胤衰奴被拍得往後輕輕一趔, 洗軟的白麻舊衣隨他的身骨飄動,像落進水裡的月, 無聲漾出幾圈白。
他表情彷彿有些遺憾。
聽見女郎淡淡補充, “有不通處來問我。”他馬上抬起晶亮的眼睛。
手裡這本書的封皮有些年頭了, 泛著陳年墨香, 胤衰奴小心翻開。
謝瀾安的目光幾乎無意識地,隨著他那根白玉似的指頭流連,倏地一頓,“等等——”
才想起那上頭的批註是她兒時所書,當時正是被阿母逼著練字的年紀,每日少說要捱上十個手扳。戒尺夠硬了吧, 她更硬, 挨多少打也要固執地完成功課,腫蘿蔔手寫出的東西,難免歪扭。

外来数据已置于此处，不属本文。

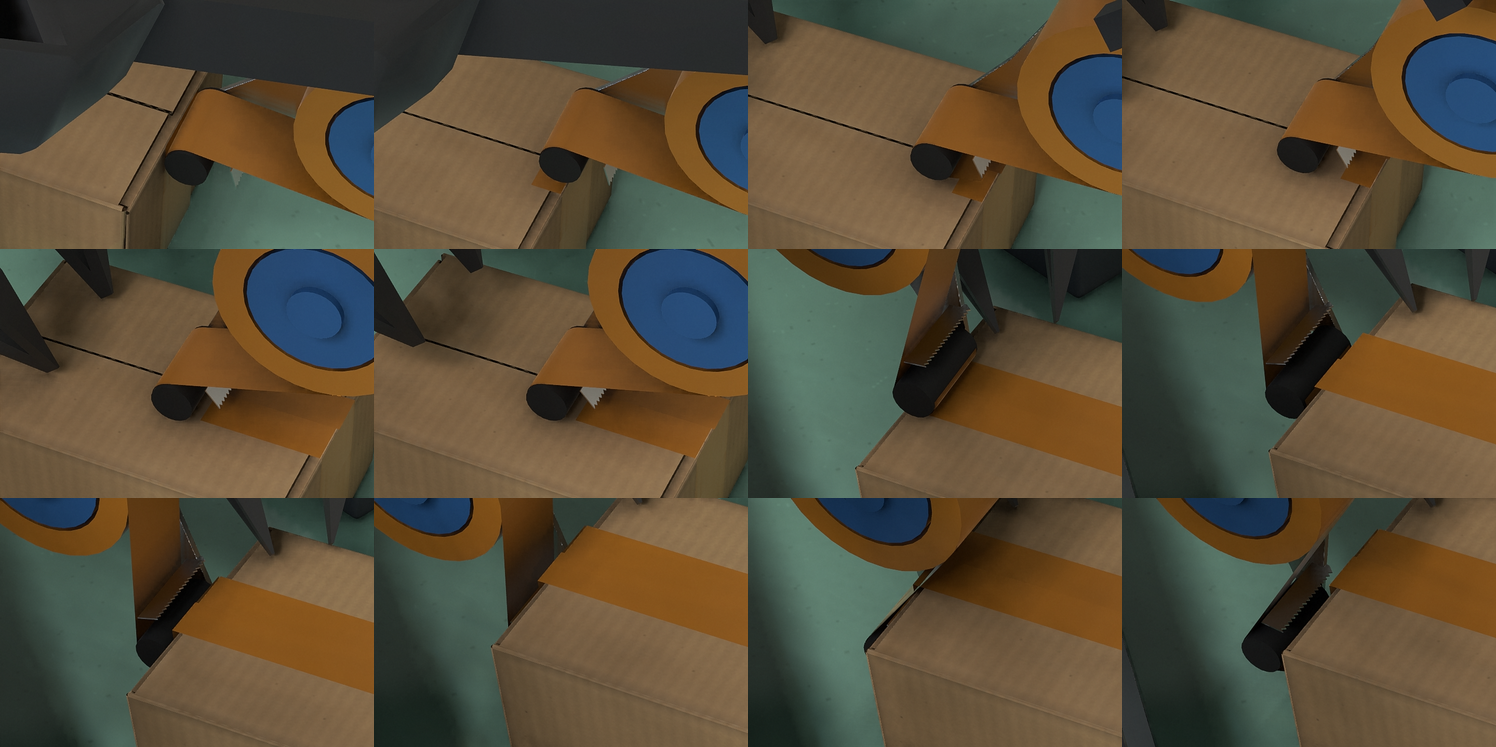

她也是沒想到成名已久後,有一日還會在初出茅廬的小子面前,有些顏面包袱。
正要給他換一本,胤衰奴已輕輕道:“女郎的字真好看。”
……行吧。
謝瀾安心裡嘀咕, 臉皮這麼薄的人,拍起馬屁張嘴就來。
不過看他抱著書本視若珍寶的樣子,欣喜是真欣喜, 謝瀾安便不與他計較了。
仔細想想,世上像他這般有心讀書,卻無書可讀、讀來無用的人又有多少?
門閥世家壟斷宦途太久了。
謝瀾安漫不經意地開合著摺扇,推行新法,勢在必行。
胤衰奴從那些她經年撫摩過的字行中抬睫,發覺她在走神時,神色都帶了種散淡無情的凜然。
他淵海一樣的黑眸裡光芒細碎。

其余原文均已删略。